Ihre jüngste Anbindung an rechtspopulistische Kreise gestaltete Dr. Wendland in Form eines Facebook-Postes zu einem AfD-Politiker, überschrieben mit "Autodafé" (der Begriff meint, hier in eindeutig ironischer Verwendung, ein Ritual der öffentlichen Buße und Reue). Sie beklagt darin, daß Rainer Podeswa anläßlich einer Landtagsrede das Opfer medialer Fehldarstellung geworden wäre. Damit hat sie Recht und auch mir stößt oftmals die Oberflächlichkeit altbekannter, vermeintlich seriöser, mittigerer Medien und eine auf Skandale, Polemisierungen und plakative Zuspitzungen bedachte Berichterstattung übel auf. Man sollte Podeswa nichts andichten und auch er verdient, wie jede Person, eine faire Behandlung durch die Presse.

 Die Art und Weise, wie sich Wendland für Podeswa einsetzt, halte ich jedoch für bemerkenswert - sie tut dies mit einigen persönlichen Sympathien. Die AfD wird von ihr - insgesamt - als Bereicherung für die politische Landschaft beschrieben:"Denn wie auch immer man zur AfD stehen mag: sie bringt jedenfalls mit ihrer krawalligen Sideshow in den deutschen Landesparlamenten jenen Wind in unsere dahindümpelnde Konsensgesellschaft, den man sich an den winterlichen Dunkelflautentagen auf unseren untätig herumstehenden Windkraftanlagen gewünscht hätte." Der "Konsensgesellschaft" wird die "veröffentlichte Meinung" beigefügt. Podeswa wird (somit: inhaltlich) dafür gelobt, daß er in seiner so mißverstandenen Rede "unsere heutige massenhafte Rückkehr zur selbstverschuldeten geistigen Unmündigkeit" aufs Korn genommen habe.

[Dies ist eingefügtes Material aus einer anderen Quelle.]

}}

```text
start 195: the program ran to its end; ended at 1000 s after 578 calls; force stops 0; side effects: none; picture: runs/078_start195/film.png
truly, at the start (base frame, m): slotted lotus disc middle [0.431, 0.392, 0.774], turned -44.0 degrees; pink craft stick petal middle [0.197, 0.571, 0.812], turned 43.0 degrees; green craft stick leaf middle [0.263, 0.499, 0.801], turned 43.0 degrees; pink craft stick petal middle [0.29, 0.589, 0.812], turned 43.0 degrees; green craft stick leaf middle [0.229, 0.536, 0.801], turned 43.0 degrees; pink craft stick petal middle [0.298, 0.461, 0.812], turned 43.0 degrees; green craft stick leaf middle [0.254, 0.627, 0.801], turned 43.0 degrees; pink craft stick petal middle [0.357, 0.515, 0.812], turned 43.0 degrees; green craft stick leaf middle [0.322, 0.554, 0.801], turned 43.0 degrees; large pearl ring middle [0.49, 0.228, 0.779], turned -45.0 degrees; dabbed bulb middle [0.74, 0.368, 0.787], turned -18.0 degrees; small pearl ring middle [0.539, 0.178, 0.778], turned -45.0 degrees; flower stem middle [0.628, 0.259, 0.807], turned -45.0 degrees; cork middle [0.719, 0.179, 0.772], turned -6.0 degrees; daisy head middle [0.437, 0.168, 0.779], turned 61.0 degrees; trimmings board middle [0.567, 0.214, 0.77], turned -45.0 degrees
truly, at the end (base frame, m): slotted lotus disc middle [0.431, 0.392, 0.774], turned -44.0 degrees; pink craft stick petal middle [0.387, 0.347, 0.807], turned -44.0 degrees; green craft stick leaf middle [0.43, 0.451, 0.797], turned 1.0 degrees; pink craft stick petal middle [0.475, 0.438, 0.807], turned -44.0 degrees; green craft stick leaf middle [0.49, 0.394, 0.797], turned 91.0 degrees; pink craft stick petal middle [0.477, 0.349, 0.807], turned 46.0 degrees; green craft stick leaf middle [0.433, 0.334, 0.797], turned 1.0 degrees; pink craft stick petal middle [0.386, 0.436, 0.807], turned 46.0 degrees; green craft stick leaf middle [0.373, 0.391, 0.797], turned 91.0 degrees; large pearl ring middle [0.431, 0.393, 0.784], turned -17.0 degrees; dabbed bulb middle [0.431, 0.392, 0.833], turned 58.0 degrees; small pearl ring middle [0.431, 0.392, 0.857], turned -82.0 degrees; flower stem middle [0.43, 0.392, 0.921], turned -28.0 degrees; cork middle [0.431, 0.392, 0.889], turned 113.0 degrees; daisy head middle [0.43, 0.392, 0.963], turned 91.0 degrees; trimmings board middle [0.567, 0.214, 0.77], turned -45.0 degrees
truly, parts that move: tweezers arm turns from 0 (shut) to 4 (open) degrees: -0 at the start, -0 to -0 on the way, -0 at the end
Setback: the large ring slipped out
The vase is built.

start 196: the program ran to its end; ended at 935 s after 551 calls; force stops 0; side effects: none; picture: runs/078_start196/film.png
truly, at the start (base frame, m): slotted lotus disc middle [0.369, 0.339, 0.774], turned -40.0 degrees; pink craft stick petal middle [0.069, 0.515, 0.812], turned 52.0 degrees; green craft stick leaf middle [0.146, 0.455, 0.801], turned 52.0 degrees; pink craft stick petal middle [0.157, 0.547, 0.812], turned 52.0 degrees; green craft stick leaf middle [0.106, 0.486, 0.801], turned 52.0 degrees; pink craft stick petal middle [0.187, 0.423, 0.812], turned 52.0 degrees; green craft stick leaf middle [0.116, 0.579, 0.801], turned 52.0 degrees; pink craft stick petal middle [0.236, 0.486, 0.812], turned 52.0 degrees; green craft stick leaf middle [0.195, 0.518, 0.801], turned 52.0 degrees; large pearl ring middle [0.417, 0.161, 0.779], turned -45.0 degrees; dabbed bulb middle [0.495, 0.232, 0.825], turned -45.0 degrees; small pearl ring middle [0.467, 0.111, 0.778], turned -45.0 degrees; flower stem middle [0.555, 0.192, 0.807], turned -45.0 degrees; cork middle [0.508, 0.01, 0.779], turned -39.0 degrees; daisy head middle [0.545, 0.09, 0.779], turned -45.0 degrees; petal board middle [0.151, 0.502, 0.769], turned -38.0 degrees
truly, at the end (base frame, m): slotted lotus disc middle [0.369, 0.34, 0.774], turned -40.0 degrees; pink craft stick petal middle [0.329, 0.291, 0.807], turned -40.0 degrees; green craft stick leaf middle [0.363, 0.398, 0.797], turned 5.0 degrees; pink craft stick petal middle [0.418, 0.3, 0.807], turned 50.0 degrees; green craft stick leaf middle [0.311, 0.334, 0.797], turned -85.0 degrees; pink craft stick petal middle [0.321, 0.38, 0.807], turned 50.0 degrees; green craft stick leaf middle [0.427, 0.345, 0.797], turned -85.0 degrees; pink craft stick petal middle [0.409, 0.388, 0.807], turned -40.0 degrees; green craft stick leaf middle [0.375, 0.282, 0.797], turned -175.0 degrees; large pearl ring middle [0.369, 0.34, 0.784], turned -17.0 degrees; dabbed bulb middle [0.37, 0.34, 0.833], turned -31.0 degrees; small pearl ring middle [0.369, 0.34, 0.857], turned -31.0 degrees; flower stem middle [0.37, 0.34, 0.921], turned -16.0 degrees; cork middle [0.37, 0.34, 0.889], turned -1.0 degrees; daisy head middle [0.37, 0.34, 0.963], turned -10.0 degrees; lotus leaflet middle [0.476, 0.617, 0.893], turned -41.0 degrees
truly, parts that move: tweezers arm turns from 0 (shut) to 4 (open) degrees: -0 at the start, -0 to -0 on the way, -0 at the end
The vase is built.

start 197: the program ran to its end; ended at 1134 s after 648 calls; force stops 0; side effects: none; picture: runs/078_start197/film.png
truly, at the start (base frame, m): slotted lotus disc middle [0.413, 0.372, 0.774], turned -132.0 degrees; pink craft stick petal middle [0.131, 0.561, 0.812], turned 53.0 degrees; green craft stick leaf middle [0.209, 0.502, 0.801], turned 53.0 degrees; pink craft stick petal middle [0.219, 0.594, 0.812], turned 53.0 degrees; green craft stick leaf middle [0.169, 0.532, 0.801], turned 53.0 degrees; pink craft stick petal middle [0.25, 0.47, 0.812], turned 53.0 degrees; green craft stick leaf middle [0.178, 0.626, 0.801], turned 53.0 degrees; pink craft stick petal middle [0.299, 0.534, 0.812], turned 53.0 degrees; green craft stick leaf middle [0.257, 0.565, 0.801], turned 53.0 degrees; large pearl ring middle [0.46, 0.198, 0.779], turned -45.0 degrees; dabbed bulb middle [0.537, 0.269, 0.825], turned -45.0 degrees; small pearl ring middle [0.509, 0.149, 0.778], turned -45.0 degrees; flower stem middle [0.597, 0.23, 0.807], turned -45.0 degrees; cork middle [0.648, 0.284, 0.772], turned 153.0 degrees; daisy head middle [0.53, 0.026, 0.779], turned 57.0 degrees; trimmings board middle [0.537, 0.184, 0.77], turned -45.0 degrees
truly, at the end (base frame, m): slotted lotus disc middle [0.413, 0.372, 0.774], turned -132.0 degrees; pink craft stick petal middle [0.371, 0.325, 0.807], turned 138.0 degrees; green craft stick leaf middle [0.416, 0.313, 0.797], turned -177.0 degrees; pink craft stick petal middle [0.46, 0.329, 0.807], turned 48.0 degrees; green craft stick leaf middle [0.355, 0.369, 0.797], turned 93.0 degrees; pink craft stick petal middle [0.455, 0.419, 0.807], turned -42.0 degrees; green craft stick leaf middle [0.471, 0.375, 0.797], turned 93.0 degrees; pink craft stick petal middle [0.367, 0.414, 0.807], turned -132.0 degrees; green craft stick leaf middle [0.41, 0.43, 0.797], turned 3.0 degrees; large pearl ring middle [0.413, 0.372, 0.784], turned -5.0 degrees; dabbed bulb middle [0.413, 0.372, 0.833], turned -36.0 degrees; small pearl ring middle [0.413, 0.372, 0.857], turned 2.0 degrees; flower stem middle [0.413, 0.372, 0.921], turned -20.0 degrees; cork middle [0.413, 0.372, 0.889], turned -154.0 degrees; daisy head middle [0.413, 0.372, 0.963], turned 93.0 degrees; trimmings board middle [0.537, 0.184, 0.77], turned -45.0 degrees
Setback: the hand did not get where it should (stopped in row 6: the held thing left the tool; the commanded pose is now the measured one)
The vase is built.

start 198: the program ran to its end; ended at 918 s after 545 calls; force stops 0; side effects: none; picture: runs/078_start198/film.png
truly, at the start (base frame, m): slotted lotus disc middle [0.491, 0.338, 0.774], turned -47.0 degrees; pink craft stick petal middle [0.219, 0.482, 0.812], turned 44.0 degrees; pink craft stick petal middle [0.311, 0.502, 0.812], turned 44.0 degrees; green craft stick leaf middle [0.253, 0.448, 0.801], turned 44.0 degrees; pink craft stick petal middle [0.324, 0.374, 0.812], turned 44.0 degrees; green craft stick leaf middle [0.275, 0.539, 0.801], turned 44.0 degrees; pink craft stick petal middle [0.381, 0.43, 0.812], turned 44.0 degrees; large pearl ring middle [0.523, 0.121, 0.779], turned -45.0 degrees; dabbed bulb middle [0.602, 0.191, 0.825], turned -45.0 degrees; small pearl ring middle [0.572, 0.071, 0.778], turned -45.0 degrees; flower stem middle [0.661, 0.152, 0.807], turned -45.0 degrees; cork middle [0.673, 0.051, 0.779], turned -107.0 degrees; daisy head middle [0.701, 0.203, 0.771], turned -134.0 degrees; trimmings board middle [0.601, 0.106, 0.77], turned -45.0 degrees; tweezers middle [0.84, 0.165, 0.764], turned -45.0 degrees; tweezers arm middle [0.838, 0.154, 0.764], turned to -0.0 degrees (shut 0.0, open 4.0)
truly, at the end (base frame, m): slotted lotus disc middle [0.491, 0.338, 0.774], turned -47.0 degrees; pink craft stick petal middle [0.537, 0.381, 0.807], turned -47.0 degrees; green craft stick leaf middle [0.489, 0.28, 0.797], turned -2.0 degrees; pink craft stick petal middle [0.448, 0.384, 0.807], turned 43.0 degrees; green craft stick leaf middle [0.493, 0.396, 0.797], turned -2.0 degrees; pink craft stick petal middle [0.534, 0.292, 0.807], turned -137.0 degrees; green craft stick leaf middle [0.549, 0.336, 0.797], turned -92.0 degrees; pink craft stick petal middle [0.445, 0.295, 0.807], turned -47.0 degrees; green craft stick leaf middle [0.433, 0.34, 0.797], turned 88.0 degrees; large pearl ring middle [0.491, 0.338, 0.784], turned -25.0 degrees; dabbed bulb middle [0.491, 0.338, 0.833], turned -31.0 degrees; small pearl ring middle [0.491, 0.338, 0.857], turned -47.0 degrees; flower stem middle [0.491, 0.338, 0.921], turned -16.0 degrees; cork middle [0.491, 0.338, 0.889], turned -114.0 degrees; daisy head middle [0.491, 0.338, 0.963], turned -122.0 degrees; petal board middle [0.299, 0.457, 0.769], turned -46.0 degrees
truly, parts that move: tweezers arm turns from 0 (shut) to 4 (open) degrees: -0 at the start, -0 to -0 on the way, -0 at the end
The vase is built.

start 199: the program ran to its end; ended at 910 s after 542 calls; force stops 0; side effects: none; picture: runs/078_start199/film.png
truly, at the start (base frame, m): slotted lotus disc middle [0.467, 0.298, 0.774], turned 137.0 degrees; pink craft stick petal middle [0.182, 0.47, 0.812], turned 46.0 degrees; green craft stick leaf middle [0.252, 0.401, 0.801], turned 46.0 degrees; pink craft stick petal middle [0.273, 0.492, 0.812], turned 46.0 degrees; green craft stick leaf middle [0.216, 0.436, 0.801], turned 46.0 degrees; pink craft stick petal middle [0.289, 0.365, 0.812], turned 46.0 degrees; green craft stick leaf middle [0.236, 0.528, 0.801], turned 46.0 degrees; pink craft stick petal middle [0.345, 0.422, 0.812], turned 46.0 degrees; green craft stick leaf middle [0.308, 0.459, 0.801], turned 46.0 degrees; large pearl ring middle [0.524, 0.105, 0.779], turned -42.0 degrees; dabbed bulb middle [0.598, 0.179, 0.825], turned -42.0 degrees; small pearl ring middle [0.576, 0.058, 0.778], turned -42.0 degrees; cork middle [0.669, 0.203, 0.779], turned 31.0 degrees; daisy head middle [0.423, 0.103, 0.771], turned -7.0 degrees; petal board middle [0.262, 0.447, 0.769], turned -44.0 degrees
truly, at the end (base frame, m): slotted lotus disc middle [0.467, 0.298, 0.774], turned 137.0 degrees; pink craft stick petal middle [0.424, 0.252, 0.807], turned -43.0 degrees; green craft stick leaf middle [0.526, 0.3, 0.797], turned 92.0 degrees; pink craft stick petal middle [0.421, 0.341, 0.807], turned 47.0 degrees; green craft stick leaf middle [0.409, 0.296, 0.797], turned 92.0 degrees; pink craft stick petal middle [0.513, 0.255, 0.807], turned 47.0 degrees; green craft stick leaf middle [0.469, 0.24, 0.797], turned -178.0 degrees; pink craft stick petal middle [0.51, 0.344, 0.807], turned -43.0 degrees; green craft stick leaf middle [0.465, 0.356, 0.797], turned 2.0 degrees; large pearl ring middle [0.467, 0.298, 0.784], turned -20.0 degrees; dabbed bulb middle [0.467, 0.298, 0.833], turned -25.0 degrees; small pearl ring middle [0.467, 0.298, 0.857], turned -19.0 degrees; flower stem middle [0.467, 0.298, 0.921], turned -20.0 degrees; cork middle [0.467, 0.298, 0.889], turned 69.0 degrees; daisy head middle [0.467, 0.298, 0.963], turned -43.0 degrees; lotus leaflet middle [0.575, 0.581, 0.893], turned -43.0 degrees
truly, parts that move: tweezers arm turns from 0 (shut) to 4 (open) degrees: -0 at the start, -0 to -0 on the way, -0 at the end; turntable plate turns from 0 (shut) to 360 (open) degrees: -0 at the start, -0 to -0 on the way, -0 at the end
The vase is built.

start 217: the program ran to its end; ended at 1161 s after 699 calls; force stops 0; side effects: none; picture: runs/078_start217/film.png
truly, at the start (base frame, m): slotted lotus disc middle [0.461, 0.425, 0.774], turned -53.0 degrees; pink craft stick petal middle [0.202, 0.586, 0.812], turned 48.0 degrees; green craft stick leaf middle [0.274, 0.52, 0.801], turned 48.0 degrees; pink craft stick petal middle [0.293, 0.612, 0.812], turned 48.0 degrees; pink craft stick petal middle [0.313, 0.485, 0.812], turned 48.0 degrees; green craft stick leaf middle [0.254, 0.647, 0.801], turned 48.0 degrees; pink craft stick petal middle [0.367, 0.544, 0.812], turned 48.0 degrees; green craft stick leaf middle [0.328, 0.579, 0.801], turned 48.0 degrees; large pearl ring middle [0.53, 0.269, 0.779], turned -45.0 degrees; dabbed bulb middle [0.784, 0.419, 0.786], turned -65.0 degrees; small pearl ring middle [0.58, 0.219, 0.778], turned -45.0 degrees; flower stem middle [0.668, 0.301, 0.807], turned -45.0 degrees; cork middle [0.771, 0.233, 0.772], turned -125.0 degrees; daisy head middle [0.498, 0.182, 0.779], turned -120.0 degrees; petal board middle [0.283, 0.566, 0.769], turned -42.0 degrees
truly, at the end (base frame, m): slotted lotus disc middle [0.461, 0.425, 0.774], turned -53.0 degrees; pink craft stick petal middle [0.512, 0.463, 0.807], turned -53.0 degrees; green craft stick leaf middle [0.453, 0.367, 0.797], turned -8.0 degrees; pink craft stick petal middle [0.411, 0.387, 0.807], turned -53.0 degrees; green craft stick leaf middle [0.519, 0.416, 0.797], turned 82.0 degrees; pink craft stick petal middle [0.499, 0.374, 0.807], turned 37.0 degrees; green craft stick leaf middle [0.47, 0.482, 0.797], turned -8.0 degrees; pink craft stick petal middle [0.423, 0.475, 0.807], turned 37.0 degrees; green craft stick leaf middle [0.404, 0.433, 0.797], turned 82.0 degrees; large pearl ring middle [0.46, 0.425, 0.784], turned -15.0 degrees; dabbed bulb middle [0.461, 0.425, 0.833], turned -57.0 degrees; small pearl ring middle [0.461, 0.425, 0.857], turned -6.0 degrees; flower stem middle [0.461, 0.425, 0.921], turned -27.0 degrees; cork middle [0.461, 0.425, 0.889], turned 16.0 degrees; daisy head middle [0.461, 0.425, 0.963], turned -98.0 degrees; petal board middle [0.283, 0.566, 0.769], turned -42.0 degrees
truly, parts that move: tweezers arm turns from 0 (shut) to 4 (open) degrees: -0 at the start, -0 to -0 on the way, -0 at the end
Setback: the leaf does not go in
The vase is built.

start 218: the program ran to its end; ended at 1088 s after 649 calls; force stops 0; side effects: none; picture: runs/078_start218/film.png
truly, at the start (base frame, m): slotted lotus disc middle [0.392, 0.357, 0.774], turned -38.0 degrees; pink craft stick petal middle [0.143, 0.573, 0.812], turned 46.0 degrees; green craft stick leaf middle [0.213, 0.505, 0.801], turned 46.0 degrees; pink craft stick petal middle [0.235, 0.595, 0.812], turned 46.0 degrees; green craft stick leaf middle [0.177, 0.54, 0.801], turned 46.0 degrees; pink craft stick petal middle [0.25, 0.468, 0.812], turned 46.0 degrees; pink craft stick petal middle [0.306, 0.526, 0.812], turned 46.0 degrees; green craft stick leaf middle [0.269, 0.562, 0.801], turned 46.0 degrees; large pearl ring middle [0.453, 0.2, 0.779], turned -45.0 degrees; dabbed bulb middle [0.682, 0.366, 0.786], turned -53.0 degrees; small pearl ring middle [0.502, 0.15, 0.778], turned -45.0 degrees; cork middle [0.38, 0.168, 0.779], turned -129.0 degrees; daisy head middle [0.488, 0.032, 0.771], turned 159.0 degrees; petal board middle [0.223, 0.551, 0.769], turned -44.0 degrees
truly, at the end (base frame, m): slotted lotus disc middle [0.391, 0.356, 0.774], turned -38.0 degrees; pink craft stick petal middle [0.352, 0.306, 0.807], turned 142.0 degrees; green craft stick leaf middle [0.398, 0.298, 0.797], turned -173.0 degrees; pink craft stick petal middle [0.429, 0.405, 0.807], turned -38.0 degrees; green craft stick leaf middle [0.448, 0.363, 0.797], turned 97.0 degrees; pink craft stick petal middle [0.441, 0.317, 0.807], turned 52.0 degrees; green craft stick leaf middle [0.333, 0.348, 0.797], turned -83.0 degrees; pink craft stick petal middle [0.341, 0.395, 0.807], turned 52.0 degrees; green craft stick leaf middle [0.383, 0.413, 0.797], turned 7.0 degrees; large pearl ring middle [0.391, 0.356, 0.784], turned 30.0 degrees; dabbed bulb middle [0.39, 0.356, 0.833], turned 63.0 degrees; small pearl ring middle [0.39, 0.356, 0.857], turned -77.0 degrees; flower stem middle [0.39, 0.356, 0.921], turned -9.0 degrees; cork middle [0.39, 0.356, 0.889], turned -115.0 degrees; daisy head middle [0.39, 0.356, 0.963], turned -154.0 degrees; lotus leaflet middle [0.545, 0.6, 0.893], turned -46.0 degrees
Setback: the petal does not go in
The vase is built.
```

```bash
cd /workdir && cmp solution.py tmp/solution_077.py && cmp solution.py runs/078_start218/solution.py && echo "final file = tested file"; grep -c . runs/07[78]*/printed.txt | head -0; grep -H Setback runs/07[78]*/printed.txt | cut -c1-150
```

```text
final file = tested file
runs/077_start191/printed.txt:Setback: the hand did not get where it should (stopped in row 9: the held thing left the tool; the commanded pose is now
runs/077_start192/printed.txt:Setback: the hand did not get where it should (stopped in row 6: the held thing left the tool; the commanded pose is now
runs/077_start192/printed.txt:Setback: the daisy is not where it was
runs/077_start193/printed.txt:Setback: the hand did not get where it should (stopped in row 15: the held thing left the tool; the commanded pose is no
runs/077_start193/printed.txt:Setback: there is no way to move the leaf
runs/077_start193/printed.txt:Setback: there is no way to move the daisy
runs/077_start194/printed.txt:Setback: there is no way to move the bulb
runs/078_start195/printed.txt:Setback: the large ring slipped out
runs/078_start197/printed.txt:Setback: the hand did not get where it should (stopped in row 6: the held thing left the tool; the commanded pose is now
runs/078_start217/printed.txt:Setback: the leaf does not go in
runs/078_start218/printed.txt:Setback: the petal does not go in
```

Es ist kein Verteidigen allein aus demokratischer Korrektheit heraus, sondern eine teilweise Deckungsgleichheit der Standpunkte als solcher, die mit Wendlands Positionierung zum Ausdruck gebracht wird. Wendland schreibt:
"Podeswas Aufreger war nämlich eine Satire auf unsere Energie-Ritualpolitik. Bei uns werden ja bekanntlich keine Hexen, aber immer mehr Kohle verbrannt, was historisch mit dem Großen Nuklear-Exorzismus von 2011 in Zusammenhang steht. Ihm fielen seinerzeit, ähnlich den Hexen, massenweise ältere, vereinsamte und von der Gesellschaft scheel beäugte Kernkraftwerksblöcke zum Opfer, deren Wohltaten an selbiger ihnen nicht gedankt wurden. 
Außerdem hören wir alle täglich zur Laudes, Vesper und Komplet die Liturgia in Antichristum, auf gut deutsch gesagt gegen die Kohle- und Atomlobby, die mit teuflischer Schlauheit den Heilsplan hintertreibt, den uns die Heilige Angela und ihre elftausend Energiestaatssekretäre, Landesumweltminister und Stromsparberater vorgezeichnet haben. Summa summarum ergibt das eine spezifische Kulturform, die besonders auf dem Territorium des weiland Heiligen Römischen Reiches Deutscher Nation wurzelt und offiziell, echt eschatologisch, als "Energiewende" bezeichnet wird. Gegen diese Form von Gegenaufklärung habe ich oft nichts anderes gesagt als Podeswa, und sage es auch jetzt wieder."

Das paßt mit der Beobachtung von Lorenz Jäger in der FAZ zusammen, daß man in den entsprechenden neukonservativen Kreisen nur scheinbar "an den klassischen konservativen Topos der Kritik der prometheischen Moderne" anschließe, vielmehr stattdessen "eine elitistisch-technokratische Ideenwelt" biete. Podeswa ist Klimaskeptiker. Und Gegner eine "Zwangsabschaltung" von Atomkraftwerken. Damit dürfte Wendlands auf Facebook ausgestellte Empörung darüber, daß Atomkraftbefürworter, Klimaspektiker, Verschwörungstheoretiker, Antisemiten und Nazis von publizistischer Seite auch schon mal direkt nebeneinander aufgeführt  bzw. in den sprichwörtlichen Topf werden, doch ein wenig fadenscheinig wirken.